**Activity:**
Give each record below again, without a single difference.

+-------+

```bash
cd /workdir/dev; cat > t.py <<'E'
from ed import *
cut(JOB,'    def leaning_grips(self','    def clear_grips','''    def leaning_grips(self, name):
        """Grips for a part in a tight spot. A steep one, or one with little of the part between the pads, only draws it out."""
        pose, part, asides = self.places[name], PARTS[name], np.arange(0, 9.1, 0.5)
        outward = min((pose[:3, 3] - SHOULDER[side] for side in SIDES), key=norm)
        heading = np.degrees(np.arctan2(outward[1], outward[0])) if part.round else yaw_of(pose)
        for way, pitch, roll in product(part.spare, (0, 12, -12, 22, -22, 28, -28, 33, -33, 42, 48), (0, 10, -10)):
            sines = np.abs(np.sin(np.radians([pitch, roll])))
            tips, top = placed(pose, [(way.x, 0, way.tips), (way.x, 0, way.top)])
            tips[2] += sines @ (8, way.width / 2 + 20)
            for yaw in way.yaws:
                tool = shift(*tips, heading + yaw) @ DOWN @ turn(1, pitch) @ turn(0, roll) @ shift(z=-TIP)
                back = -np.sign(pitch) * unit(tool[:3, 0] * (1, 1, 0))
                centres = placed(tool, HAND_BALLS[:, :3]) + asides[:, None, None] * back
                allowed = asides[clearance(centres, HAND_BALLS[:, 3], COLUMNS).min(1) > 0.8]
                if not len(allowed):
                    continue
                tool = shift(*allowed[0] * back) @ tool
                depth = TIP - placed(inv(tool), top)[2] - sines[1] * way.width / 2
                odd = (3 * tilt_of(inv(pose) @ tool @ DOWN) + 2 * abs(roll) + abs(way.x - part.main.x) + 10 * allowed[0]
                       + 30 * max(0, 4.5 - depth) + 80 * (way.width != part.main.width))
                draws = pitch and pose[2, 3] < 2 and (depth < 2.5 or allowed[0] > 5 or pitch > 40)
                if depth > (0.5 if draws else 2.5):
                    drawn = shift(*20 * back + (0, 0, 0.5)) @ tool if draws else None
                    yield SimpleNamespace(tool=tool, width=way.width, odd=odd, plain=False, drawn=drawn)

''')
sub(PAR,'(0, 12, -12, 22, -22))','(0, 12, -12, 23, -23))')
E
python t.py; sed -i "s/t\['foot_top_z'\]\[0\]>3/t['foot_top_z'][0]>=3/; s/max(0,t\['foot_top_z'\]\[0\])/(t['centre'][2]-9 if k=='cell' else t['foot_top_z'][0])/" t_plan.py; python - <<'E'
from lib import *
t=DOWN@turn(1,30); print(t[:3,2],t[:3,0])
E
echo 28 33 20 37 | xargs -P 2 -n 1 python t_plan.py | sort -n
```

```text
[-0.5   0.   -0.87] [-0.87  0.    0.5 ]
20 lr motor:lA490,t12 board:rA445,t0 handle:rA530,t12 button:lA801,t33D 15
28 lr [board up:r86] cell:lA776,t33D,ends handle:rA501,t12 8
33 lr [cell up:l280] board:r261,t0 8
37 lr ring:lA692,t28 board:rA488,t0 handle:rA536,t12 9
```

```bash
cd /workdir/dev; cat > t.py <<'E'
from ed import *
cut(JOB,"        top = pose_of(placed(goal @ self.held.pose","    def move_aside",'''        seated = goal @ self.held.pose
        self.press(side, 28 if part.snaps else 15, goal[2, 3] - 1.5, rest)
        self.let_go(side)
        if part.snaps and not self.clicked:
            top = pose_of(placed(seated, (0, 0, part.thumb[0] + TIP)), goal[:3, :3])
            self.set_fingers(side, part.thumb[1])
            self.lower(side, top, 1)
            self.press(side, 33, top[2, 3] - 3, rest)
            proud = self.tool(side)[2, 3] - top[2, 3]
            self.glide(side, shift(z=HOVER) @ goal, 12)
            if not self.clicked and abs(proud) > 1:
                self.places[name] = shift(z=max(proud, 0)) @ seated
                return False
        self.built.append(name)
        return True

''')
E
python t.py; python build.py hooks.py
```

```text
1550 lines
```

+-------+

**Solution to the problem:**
```bash
cd /workdir/dev; cat > t.py <<'E'
from ed import *
cut(JOB,'    def leaning_grips(self','    def clear_grips','''    def leaning_grips(self, name):
        """Grips for a part in a tight spot. A steep one, or one with little of the part between the pads, only draws it out."""
        pose, part, asides = self.places[name], PARTS[name], np.arange(0, 9.1, 0.5)
        outward = min((pose[:3, 3] - SHOULDER[side] for side in SIDES), key=norm)
        heading = np.degrees(np.arctan2(outward[1], outward[0])) if part.round else yaw_of(pose)
        for way, pitch, roll in product(part.spare, (0, 12, -12, 22, -22, 28, -28, 33, -33, 42, 48), (0, 10, -10)):
            sines = np.abs(np.sin(np.radians([pitch, roll])))
            tips, top = placed(pose, [(way.x, 0, way.tips), (way.x, 0, way.top)])
            tips[2] += sines @ (8, way.width / 2 + 20)
            for yaw in way.yaws:
                tool = shift(*tips, heading + yaw) @ DOWN @ turn(1, pitch) @ turn(0, roll) @ shift(z=-TIP)
                back = -np.sign(pitch) * unit(tool[:3, 0] * (1, 1, 0))
                centres = placed(tool, HAND_BALLS[:, :3]) + asides[:, None, None] * back
                allowed = asides[clearance(centres, HAND_BALLS[:, 3], COLUMNS).min(1) > 0.8]
                if not len(allowed):
                    continue
                tool = shift(*allowed[0] * back) @ tool
                depth = TIP - placed(inv(tool), top)[2] - sines[1] * way.width / 2
                odd = (3 * tilt_of(inv(pose) @ tool @ DOWN) + 2 * abs(roll) + abs(way.x - part.main.x) + 10 * allowed[0]
                       + 30 * max(0, 4.5 - depth) + 80 * (way.width != part.main.width))
                draws = pitch and pose[2, 3] < 2 and (depth < 2.5 or allowed[0] > 5 or pitch > 40)
                if depth > (0.5 if draws else 2.5):
                    drawn = shift(*20 * back + (0, 0, 0.5)) @ tool if draws else None
                    yield SimpleNamespace(tool=tool, width=way.width, odd=odd, plain=False, drawn=drawn)

''')
sub(PAR,'(0, 12, -12, 22, -22))','(0, 12, -12, 23, -23))')
E
python t.py; sed -i "s/t\['foot_top_z'\]\[0\]>3/t['foot_top_z'][0]>=3/; s/max(0,t\['foot_top_z'\]\[0\])/(t['centre'][2]-9 if k=='cell' else t['foot_top_z'][0])/" t_plan.py; python - <<'E'
from lib import *
t=DOWN@turn(1,30); print(t[:3,2],t[:3,0])
E
echo 28 33 20 37 | xargs -P 2 -n 1 python t_plan.py | sort -n
```

```text
[-0.5   0.   -0.87] [-0.87  0.    0.5 ]
20 lr motor:lA490,t12 board:rA445,t0 handle:rA530,t12 button:lA801,t33D 15
28 lr [board up:r86] cell:lA776,t33D,ends handle:rA501,t12 8
33 lr [cell up:l280] board:r261,t0 8
37 lr ring:lA692,t28 board:rA488,t0 handle:rA536,t12 9
```

```bash
cd /workdir/dev; cat > t.py <<'E'
from ed import *
cut(JOB,"        top = pose_of(placed(goal @ self.held.pose","    def move_aside",'''        seated = goal @ self.held.pose
        self.press(side, 28 if part.snaps else 15, goal[2, 3] - 1.5, rest)
        self.let_go(side)
        if part.snaps and not self.clicked:
            top = pose_of(placed(seated, (0, 0, part.thumb[0] + TIP)), goal[:3, :3])
            self.set_fingers(side, part.thumb[1])
            self.lower(side, top, 1)
            self.press(side, 33, top[2, 3] - 3, rest)
            proud = self.tool(side)[2, 3] - top[2, 3]
            self.glide(side, shift(z=HOVER) @ goal, 12)
            if not self.clicked and abs(proud) > 1:
                self.places[name] = shift(z=max(proud, 0)) @ seated
                return False
        self.built.append(name)
        return True

''')
E
python t.py; python build.py hooks.py
```

```text
1550 lines
```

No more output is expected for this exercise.